Intanto la storia avanza, e in certi momenti travolge, con i mazzieri fascisti, le guerre di conquista, la guerra mondiale, i bombardamenti. Il nostro popolo è sempre più smarrito, asserragliato nella casa senza porta, nascosto in cantina, con qualcuno che raggiunge i partigiani in montagna e con tutti che, sempre, desiderano la Sboldorna. 

Poi arriva la liberazione, l’Italia si ricostruisce, intorno alla casupola di incerta fattura crescono i palazzi. E là dentro si finisce per giocare a tombolo, impegnarsi nei corsi di tango e nei balli di gruppo, bere e giocare a carte, sempre.

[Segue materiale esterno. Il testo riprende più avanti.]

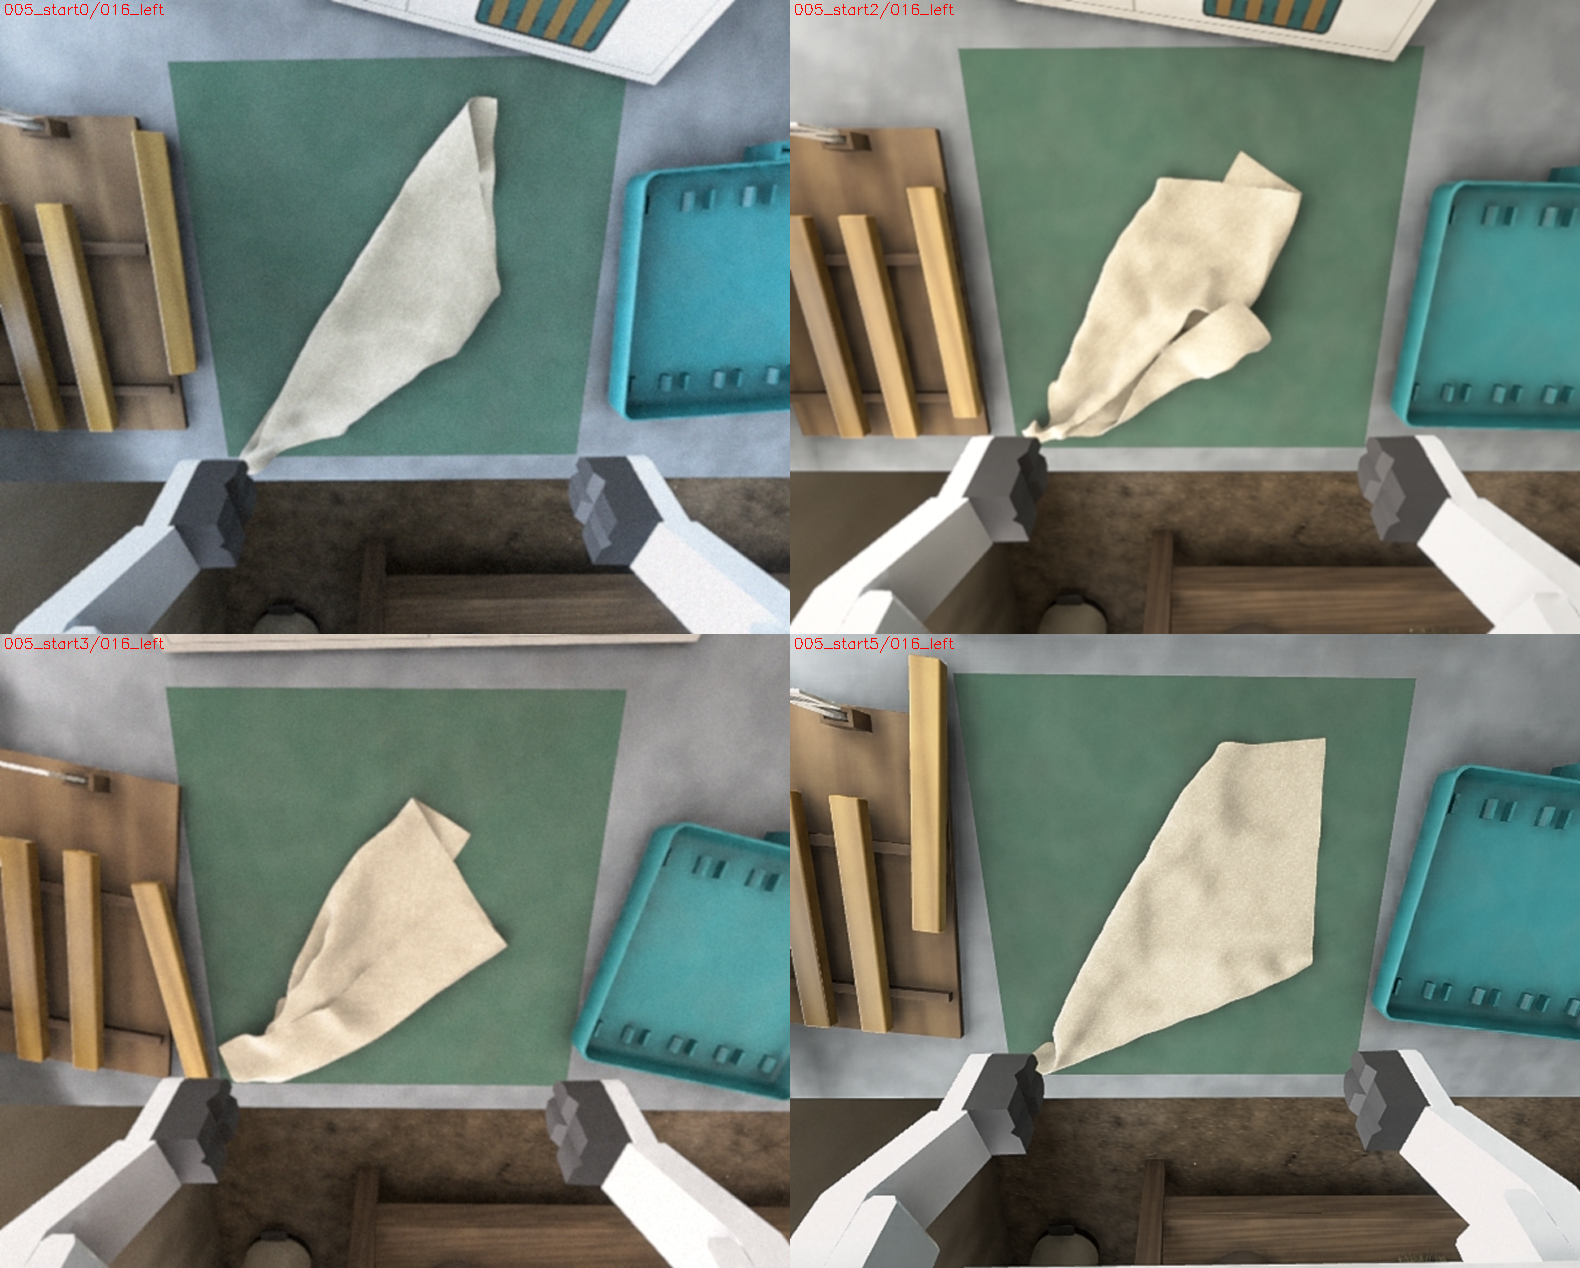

Tra un salto temporale e l’altro si aprono scene lunari, sul guardare lontano, sul cercare un orizzonte diverso da quello cui sono incollati, con la miseria e con le loro piccole personalità, le figura che popolano questo romanzo padano, straripante di comicità, di corpi, di desideri e di scontri con la realtà, piccola come quella del paese o grande come quella della storia che travolge. Passano le generazioni, quella bella ragazza che se la fa con l’ufficiale inglese è la figlia di una bella ragazza di qualche decennio fa, e poi diventerà madre e nonna di qualche altra bella ragazza. Intanto non si cessa di cercare orizzonti che mai si raggiungono, mentre i verbali si fanno più secchi, veloci, imprecisi, balbettanti. E la casa del popolo, come quell’idea di popolo, si dissolve, in un delirio di egotismi che fa perdere i sopravvissuti in metaforiche nebbie.

Il romanzo leggetelo: vi prende, vi rapisce, vi fa sorridere e ridere fragorosamente, vi fa pensare. E intanto snocciola, con densa leggerezza, la nostra storia di un secolo intero.